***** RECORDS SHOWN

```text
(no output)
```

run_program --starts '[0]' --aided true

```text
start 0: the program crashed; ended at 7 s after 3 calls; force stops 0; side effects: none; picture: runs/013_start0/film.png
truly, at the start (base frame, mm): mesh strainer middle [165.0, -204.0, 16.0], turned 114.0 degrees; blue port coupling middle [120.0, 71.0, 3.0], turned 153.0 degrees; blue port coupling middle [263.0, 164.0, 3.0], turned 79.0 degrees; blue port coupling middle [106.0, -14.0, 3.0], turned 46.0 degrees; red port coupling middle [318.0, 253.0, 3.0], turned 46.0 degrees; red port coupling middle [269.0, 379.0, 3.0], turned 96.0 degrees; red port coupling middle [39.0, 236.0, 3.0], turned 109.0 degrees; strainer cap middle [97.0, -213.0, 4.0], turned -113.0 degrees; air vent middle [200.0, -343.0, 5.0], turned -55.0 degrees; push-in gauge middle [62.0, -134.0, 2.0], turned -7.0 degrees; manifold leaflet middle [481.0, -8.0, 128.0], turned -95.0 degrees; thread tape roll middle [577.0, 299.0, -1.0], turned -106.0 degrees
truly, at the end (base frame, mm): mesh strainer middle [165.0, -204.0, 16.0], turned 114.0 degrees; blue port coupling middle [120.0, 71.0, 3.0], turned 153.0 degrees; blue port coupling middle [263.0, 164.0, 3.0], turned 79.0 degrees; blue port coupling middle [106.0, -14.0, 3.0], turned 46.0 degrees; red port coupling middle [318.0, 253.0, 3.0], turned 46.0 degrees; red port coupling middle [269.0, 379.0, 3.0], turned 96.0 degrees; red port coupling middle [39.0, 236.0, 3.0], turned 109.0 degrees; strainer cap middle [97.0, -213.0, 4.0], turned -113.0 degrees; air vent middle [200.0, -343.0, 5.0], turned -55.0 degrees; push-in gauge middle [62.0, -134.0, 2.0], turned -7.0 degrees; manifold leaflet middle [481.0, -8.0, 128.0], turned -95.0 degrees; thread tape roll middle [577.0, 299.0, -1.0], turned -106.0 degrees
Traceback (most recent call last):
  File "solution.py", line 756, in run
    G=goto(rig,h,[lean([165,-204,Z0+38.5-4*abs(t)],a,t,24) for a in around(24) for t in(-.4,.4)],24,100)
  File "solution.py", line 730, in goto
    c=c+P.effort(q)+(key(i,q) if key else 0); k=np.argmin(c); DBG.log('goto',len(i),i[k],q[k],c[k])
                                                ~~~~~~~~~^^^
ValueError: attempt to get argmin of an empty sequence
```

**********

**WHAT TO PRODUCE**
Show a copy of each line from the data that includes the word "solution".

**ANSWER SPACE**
  File "solution.py", line 756, in run
  File "solution.py", line 730, in goto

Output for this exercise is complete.